Thursday, July 29, 2010
William Eggleston - Mystagogue, From 2 and 1/4, 1999.
An essay by Bruce Wagner....
Do we care for anything but mystery? And does anything matter more than its apprehension? During our days, we try so hard to find and hold it; at night, we find it then can't remember. Though our nights and days begin, unfold and end, soaked in it, we want schedules, agendas, and appointments to give mystery dumb order. A birthday does that. A supermarket. A handgun. A phone book. A driver's permit.

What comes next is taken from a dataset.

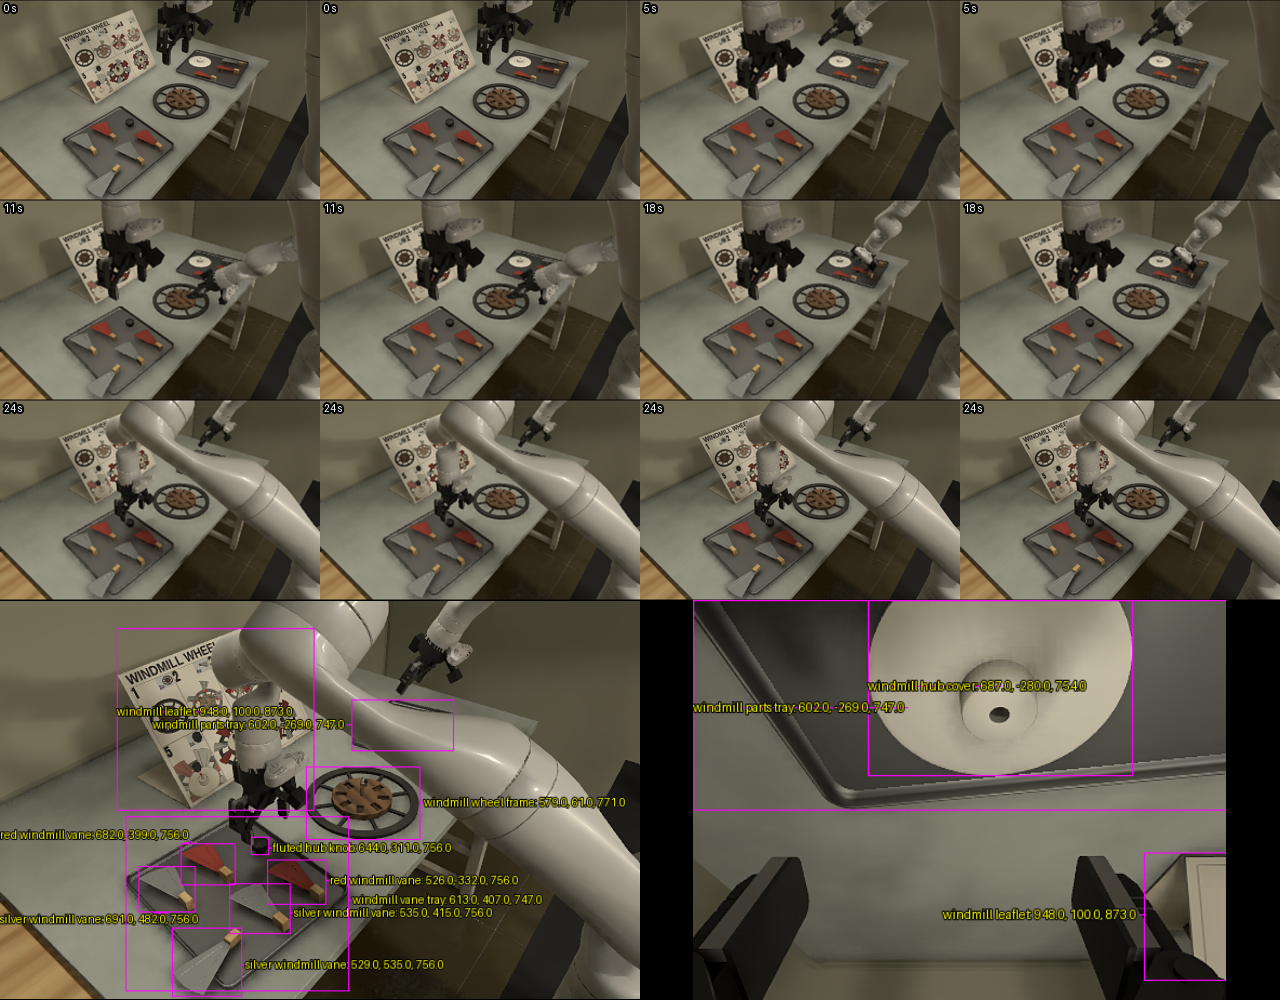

These form the diary of our days. Bill Eggleston has spent a lifetime composing a different calendar, and in that sense, each of his photographs is a numbered day--our days are numbered--and together, they make a wall calendar of mystery that might hang in the very garages of Mr. Eggleston, in a natty undertaker's suit, might stumble upon midst his meanderings. We can speak of the nature and theory of photography, its philosophy, its formality and offhandedness, the random solemnity and theorem of arbitrary borders and cropped fields; we can even speak of the fabled, magical mundaneness of Mr. Eggleston's cars--some bright, some husks--and merciless, merciless facades, his unapologetic faces and deadpan dogs, his bright-dark trees and monolithic, colored, geomantic vision (colors at once faded and vivid), urban and country. but what do these things tell us, collectively? These sharecropped fields, these flat, sacred landscapes? Are they sorrowful images? Are we already dead, looking at them? Is a radiator of itself a sad thing, sadder still when topped by artificial flowers? No: neither sad nor ironic but rather the thing Mr. Eggleston's itinerant eye fell upon and snagged--there's mystery in what is selected but that isn't our concern--and he feels such tenderness toward those things, those transcendent characters, radiators and false flowers, colloquial signs and ghost cafes, gasoline and soda logos and startled foliage (there's a tree in this calendar that a saint decamped from moments before it was photographed) beneath blue skies. There is more than mere utilitarian mystery in power lines and obsolescent vats. And there are people, too, neither said nor ironic--like everything captured by Mr. Eggleston's expeditionary eye, like everything he sees, they are heartbreaking and indifferent then we are heartbreaking and indifferent, watching them. So we are left with a mirror, and a calendar that is a prayerbook, for a religion we will not join: mystery. We like to think ourselves practicing mystagogues, but we will not abide.
* * *
Not long ago, the photographer was watching the sky at dusk. It was cloudy and there was no moon. A boy beside him asked, 'Mr. Bill? Are there stars always out?' How that moved him! The images in this 2 and 1/4, then, are those small stars. A calendar of psalms dedicated to mystery. They are sad and joyful and indifferent, and will not go away when daylight comes.